Blood to Remember is not a book that I can "recommend" on some sort of star system. Blood to Remember is not a book to be "recommended," but quite simply a book that must be read. Why? Why would we not read it, except out of fear or apathy? The Holocaust is not over. Today we have the holocaust of the homeless. We have a global holocaust of famine, disease, poverty and ignorance. There are holocausts in Darfur and elsewhere on this imperiled globe. There is the holocaust of the extinction of species upon species, including perhaps our own. Everywhere someone or something suffers or dies needlessly, while someone who could have done something does nothing, there is a holocaust. It is a certainty that the Holocaust is still with us, as Michael Dennis Browne announces ominously in "Mengele":

Don't expect me to get excited
concerning the skull of Mengele,
the skull is alive and well,
the skull is asquirm with schemes this day
and low words are leaving it at this moment
and other skulls are nodding at what they hear,
seated about the world table;
I tell you the skull is alive and well.

The voices of Blood to Remember bid us to remember the past, to consider it, to learn from it, to use it to better our present and future. The poets offer us no easy answers, no hope of a Savior appearing in the clouds. The poets have the courage to question God, even to disdain him, as Olga Cabral does in "At the Jewish Museum", where there is:

A room filled with absence
a room filled with loss
a room with no address ...

... Once and once only
God
a trembling old man leaning on a cane
passed by but did not dare
look in.

If they have faith, it is often a wavering faith, as in these words taken from the diary of Holocaust victim Etty Hillesum (1914-43):

Surely God will understand my doubts
In a world like this ...

And yet the title of the poem is "Life Indestructible" and the last words of Etty's diary have shaken the poet, again Cyrus Cassells, to his very soul:

We should be willing to act as a balm for all wounds.

Is such a woman a "victim," or has she risen to near-infinite heights above her persecutors? How can such a woman be a "victim" when, as the poet says, her "ardent story / Refuses to end / In bleakness"? A woman who tosses from a train "an incandescent postcard: / We have left the camp singing"?

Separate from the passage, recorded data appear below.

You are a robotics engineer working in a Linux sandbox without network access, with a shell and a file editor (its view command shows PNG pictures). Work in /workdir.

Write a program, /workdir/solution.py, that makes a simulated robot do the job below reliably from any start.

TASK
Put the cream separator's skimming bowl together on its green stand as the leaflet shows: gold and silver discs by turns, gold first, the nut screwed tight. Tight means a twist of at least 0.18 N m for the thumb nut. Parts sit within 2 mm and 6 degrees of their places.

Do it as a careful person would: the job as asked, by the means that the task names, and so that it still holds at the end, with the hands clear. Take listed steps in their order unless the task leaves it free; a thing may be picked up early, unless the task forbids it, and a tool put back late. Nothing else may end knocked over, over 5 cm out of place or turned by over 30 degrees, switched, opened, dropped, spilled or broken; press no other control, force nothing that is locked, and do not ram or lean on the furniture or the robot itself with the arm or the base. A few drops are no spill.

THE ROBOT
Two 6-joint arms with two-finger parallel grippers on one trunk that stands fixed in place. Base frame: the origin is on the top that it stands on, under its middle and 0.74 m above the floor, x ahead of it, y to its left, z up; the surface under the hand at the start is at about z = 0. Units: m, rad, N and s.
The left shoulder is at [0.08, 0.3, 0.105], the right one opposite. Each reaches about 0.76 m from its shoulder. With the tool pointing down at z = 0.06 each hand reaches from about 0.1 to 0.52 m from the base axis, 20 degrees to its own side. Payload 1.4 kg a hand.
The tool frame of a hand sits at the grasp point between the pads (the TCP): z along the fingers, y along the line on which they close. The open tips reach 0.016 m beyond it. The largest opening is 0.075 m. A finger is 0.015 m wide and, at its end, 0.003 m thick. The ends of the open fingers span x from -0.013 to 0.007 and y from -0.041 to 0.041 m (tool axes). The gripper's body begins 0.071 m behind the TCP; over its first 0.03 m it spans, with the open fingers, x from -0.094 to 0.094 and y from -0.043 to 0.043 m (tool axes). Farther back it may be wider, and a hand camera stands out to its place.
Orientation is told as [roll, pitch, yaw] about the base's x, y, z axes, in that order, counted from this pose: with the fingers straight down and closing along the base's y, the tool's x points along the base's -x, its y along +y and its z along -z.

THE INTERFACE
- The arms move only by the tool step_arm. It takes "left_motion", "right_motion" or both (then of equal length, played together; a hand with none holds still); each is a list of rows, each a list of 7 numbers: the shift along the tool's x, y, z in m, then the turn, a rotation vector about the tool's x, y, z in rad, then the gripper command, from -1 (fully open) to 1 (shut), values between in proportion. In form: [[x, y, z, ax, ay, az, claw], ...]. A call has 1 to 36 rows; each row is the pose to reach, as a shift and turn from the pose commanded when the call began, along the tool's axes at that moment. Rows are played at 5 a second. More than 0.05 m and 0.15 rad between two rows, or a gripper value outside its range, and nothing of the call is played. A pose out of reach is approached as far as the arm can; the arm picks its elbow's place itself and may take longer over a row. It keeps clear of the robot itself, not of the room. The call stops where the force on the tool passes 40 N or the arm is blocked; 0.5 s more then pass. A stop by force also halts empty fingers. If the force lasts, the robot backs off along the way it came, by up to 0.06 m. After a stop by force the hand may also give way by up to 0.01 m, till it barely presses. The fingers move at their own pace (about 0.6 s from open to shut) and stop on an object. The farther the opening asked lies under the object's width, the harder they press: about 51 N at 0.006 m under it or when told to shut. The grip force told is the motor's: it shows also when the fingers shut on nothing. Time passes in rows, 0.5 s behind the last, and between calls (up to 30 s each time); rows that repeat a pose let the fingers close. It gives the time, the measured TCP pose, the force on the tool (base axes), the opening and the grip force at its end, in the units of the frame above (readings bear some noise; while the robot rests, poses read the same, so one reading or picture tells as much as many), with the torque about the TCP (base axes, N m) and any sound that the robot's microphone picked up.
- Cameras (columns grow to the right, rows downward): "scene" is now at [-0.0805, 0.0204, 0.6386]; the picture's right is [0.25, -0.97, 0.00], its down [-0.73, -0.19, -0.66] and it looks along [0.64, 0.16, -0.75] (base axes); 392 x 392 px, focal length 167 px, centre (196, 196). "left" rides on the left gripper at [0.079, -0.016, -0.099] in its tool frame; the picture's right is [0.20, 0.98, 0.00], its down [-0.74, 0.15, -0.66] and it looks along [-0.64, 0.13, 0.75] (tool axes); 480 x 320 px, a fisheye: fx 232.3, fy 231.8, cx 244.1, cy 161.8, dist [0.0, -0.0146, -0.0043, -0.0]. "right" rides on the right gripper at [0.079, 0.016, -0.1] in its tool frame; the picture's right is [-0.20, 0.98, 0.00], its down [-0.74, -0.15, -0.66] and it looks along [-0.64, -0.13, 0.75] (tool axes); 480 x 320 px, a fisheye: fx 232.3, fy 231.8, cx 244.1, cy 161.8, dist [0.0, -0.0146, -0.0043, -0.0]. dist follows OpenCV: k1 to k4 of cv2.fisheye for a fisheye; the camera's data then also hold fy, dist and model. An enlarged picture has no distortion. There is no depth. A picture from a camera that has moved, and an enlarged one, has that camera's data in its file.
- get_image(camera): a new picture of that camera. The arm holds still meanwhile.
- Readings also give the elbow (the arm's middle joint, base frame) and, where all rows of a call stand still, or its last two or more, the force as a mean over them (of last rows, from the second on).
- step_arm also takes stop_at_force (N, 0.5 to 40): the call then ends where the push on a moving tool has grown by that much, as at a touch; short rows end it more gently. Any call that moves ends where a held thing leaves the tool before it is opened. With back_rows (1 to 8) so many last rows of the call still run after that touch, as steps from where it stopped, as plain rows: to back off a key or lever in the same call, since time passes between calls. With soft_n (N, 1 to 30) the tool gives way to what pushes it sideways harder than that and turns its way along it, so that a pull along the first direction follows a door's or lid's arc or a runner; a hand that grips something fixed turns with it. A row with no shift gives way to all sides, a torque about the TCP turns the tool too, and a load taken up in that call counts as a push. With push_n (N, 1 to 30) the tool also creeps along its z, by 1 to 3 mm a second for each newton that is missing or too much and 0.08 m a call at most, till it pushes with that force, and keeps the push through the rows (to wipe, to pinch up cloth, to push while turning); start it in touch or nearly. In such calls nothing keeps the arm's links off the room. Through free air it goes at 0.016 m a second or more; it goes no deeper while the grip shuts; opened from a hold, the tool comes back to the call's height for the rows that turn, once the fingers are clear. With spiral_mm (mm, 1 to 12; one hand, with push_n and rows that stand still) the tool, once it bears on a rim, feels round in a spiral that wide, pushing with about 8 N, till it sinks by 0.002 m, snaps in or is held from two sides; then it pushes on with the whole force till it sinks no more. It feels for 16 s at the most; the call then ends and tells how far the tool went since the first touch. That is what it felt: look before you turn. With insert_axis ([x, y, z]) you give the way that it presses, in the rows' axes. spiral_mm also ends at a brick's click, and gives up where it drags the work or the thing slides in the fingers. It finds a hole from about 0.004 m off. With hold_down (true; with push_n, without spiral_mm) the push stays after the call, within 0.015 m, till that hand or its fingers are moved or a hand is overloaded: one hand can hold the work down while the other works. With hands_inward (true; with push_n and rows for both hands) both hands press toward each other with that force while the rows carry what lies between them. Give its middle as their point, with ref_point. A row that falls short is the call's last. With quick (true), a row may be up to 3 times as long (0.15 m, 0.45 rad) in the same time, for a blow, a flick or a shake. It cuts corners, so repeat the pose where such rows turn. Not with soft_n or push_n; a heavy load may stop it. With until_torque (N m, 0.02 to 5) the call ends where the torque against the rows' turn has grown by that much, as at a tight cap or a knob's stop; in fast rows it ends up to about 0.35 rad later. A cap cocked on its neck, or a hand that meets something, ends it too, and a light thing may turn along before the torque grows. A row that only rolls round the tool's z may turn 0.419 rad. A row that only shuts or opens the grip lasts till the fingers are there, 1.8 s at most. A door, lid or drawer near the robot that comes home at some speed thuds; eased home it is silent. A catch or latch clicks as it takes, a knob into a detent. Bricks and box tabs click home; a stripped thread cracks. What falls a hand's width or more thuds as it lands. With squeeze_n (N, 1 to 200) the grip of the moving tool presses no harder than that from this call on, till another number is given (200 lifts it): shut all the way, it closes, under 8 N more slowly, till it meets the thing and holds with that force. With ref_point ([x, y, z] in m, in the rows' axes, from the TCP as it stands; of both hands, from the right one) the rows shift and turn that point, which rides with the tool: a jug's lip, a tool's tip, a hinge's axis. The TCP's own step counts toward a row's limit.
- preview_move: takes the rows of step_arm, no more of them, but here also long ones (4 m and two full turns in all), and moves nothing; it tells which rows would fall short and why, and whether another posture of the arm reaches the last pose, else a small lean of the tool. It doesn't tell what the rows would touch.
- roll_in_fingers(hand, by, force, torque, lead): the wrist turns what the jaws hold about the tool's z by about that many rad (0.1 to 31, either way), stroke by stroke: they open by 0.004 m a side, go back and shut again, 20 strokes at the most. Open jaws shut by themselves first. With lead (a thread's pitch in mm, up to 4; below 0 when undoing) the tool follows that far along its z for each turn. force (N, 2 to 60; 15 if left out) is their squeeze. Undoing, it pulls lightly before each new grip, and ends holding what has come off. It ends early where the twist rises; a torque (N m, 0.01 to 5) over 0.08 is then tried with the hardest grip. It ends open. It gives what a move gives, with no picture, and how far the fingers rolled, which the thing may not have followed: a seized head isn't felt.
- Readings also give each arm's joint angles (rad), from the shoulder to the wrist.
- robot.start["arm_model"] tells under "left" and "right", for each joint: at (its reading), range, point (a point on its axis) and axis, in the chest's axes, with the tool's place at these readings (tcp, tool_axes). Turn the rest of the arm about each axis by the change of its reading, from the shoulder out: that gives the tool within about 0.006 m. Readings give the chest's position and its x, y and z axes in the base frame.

This is a book of human compassion for human beings, and of our ultimate responsibility to each other. If the Bible commands you to put God first, Blood to Remember recommends that you put your brother first. Where God is, we cannot know, and at best can only hope. Where our brothers and sisters are, we know full well, and we can reach out to touch them, feed them, educate them, heal them, and make them our friends rather than our enemies. If there is morality here, it is the morality of poets who believe in freedom, compassion, tolerance, and understanding as they "stammer back" fire at the forces of repression, totalitarianism and unthinking dogma. Louis Simpson's mechanical soldier sees a leader, swallows a party line, click his bootheels, then goes off like a robot to kill or die (quite probably both). The poets and voices of Blood to Remember question, doubt, agonize, and try to understand what it means to live in a world suffused with death.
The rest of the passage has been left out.